Me hace feliz la serenidad, el poder hacer las cosas despacito y con buena letra. Me hace feliz tener un libro de reclamaciones de la vida a mano y no usarlo. Nunca me ha gustado quejarme de más, y siempre he tendido a quejarme de menos. Pero no creo que sea bueno poner trabas innecesarias en el camino, que sólo lo dificultan y hacen más denso e inaccesible.
Ya no suelo idealizar las cosas, ni a las personas, pues se merecen la oportunidad de mostrarse tal como sean sin ideas preconcebidas que juzguen y cohíban. Si pudiera, iría repartiendo a cada nueva persona que conozco una pizarra en blanco. Y que escribieran lo que les diera la gana, lo que quisieran, sin preocuparles lo que cualquiera pensara de ellos al colgársela y exponerla a nuestra mirada. Es más, si pudiera, les diría que dejaran su contenido no expuesto, mirando a su pecho, y que sólo se lo mostraran a quien quisieran. No animaría a nadie a esconderse, pero tampoco a beberse la vida a gritos. Animaría a caminar como quisieran, pero a alimentar su propio arte.
Me encanta septiembre, porque es siempre el mes de las promesas. De las promesas que nos hacemos a nosotros mismos, de nuestros intentos por renovarnos y, al mismo tiempo, de volver a pillarle el ritmo a cierta rutina. Si pudiera cambiaría el significado de la palabra rutina por otro más amable o eufemístico, con tal de que no la miraran mal cada vez que asoma. O cambiaría su significante por disfrazarla un poco, ya que no se me ocurre un sinónimo total por el que remplazarla.

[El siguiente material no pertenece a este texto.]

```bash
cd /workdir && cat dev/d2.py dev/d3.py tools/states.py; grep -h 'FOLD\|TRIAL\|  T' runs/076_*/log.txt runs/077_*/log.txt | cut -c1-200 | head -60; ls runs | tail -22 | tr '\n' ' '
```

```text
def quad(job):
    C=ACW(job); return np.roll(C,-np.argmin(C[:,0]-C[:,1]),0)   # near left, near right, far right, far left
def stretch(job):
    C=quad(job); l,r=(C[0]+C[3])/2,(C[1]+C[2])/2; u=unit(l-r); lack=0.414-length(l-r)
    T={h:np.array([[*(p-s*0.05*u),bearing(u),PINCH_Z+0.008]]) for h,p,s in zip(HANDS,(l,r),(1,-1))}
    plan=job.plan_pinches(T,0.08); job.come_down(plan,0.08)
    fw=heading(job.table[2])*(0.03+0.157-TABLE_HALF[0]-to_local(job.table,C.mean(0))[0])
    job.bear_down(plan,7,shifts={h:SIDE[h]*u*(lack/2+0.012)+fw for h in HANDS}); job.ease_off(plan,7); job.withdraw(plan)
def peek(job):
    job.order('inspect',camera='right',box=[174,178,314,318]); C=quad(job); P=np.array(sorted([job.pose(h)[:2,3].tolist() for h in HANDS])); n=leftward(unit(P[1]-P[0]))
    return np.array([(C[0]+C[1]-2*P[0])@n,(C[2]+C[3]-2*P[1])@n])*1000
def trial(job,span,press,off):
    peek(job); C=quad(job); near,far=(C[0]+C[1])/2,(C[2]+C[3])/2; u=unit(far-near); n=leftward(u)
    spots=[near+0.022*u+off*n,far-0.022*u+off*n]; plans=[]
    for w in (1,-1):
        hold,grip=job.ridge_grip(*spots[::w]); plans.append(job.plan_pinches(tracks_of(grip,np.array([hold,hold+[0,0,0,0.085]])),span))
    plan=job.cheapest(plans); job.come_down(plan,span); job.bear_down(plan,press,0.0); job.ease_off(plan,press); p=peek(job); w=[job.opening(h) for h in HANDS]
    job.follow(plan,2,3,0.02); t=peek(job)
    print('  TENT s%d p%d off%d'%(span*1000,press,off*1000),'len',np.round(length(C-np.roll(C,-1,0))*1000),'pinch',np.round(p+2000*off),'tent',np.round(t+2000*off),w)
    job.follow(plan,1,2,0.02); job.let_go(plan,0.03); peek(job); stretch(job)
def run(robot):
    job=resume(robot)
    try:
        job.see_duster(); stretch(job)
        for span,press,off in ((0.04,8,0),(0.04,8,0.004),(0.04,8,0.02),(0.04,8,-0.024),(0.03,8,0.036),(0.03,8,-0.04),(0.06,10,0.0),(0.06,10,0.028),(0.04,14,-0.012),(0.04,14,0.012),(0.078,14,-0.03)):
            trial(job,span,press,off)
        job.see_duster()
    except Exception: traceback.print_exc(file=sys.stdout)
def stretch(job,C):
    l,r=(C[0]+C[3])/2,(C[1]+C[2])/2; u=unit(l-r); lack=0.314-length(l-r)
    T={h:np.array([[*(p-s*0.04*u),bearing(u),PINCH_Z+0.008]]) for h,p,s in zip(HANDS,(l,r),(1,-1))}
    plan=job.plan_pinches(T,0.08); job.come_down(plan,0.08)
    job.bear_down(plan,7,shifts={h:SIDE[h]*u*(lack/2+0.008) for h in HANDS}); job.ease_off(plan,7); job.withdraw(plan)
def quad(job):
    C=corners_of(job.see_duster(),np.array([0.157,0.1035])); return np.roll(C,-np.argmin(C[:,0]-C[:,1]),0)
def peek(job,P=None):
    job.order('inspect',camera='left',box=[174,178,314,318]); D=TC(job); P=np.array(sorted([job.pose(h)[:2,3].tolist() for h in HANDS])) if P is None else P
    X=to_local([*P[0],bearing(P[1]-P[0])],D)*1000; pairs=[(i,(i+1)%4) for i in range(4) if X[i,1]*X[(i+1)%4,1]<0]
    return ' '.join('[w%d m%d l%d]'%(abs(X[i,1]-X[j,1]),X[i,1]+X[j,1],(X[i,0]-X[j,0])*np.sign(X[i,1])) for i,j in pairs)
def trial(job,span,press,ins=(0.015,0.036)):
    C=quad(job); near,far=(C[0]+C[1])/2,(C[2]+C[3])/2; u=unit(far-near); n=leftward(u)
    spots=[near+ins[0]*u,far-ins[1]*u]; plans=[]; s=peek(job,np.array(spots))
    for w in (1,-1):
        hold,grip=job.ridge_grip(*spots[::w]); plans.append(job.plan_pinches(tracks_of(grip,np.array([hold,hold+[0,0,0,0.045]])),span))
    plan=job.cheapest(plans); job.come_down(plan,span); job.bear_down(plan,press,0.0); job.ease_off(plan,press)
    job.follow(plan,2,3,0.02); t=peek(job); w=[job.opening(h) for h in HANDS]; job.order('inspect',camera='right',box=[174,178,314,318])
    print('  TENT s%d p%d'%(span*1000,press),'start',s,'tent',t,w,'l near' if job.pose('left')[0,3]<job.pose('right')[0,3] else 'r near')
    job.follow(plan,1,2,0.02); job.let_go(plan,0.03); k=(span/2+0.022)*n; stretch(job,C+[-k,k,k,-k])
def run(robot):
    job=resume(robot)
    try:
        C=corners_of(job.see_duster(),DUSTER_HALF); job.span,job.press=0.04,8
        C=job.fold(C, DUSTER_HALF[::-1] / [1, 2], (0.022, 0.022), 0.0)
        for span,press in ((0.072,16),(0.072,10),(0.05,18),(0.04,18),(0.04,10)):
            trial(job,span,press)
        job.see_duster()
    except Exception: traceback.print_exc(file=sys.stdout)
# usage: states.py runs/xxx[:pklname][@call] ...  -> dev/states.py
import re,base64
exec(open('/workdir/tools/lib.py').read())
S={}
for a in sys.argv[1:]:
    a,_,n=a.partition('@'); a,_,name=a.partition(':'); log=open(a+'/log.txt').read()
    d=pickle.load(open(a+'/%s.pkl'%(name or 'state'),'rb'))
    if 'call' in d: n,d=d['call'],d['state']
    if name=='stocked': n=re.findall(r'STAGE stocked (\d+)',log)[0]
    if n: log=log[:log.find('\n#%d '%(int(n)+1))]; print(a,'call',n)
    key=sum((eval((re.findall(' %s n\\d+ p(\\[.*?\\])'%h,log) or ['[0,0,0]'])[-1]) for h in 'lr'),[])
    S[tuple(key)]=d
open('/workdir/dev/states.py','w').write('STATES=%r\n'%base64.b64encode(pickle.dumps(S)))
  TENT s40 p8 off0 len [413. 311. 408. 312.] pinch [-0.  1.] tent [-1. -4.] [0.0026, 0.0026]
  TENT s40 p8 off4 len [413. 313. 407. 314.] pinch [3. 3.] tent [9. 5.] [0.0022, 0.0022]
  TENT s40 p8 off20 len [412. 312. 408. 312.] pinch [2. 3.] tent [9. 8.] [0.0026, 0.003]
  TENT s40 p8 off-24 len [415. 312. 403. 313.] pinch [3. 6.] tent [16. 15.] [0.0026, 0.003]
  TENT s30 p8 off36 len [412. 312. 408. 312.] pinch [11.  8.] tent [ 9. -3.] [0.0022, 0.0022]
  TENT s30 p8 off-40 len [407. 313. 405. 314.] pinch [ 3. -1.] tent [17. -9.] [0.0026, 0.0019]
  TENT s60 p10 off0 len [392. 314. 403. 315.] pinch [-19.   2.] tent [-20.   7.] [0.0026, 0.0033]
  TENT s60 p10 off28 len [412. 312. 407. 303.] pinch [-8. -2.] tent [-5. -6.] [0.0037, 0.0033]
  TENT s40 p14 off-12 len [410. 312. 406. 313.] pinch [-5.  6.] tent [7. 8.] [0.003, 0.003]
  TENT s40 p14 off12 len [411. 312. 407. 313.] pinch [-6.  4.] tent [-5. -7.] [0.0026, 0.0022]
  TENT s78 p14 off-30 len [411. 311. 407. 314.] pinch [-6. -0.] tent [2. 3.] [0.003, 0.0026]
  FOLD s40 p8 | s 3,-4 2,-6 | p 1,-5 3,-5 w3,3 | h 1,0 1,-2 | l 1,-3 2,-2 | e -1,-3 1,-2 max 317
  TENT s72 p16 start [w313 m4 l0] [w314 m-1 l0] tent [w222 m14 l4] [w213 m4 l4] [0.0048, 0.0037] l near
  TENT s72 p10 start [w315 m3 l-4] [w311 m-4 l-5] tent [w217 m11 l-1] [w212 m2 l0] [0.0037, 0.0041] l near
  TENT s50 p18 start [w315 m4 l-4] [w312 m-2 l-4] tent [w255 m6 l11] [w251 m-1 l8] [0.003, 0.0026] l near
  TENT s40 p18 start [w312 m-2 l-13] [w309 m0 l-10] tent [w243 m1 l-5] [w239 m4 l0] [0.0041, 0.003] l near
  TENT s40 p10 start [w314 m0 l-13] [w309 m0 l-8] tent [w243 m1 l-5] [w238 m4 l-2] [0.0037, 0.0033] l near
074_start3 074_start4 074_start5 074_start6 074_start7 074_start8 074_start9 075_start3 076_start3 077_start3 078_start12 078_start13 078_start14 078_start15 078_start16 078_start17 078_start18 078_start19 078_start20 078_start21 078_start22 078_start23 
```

Rutina y cambio no son opuestos, sino amigos. Y en realidad creo que la rutina como tal no existe, sino que se finje, se aparenta, para andar uno más tranquilo en los movimientos matinales. Luego llega la noche y nadie quiere ni se atiene a un plan, todos quieren improvisar, y fluir.
Pero la rutina no engloba sólo movimientos, sino que nos engloba a nosotros mismos, y a nuestros caracteres. Es entonces cuando entra en juego septiembre, y nuestras metas, nuestros deseos de cambio de actitud o de tomarnos las cosas con más calma, o más en serio. Es entonces cuando siento una gran curiosidad por saber qué entrará a formar parte de la lista de cada uno, de sus propósitos e intenciones. Y me da pena observar listas vacías, un bolígrafo tirado en una mesa que da demasiada pereza coger, que está pendiente de una orden del cerebro que no llegará, porque ese cerebro ni siquiera se acuerda de su lista. A eso sí que lo llamo entrar en rutina, rutina que atrofia y adormece los sentidos, y aquí a 'rutina' la sustituiría por 'bucle de inercia', o alguna tontería por el estilo. Bienvenidos al nuevo 'arte' del no pensar.
Pronto todos tendremos que elegir entre hacer lo que es fácil o lo que está bien.
semillas amarillas, semillas rotas de nuevo.
Hace 6 años
1 comentarios:
Creo que es una de las cosas que has escrito que me parece más profundamente tuya. En serio, es como cuando me decías que puede que seamos un par de bichos raros por eso de ser un poco inertes.
Pienso que está relacionado, en este caso en el buen sentido. Me gusta tener una rutina porque tengo la cabeza lo suficientemente libre como para poder pensar en lo que realmente importa.
Con el cerebro en rutina, hago todo mecánicamente, y eso no tiene porqué ser necesariamente malo, porque, como digo, puedes utilizar ese espacio para cosas más interesantes, o precisamente para disfrutar mucho, muchísimo, saltándote la rutina.
Porque creo que es lo más importante: una vez te has buscado la rutina, alimentar a tu cabeza buscando nuevas maneras de saltártela. No sé, creo que eso es ser creativo en esta vida.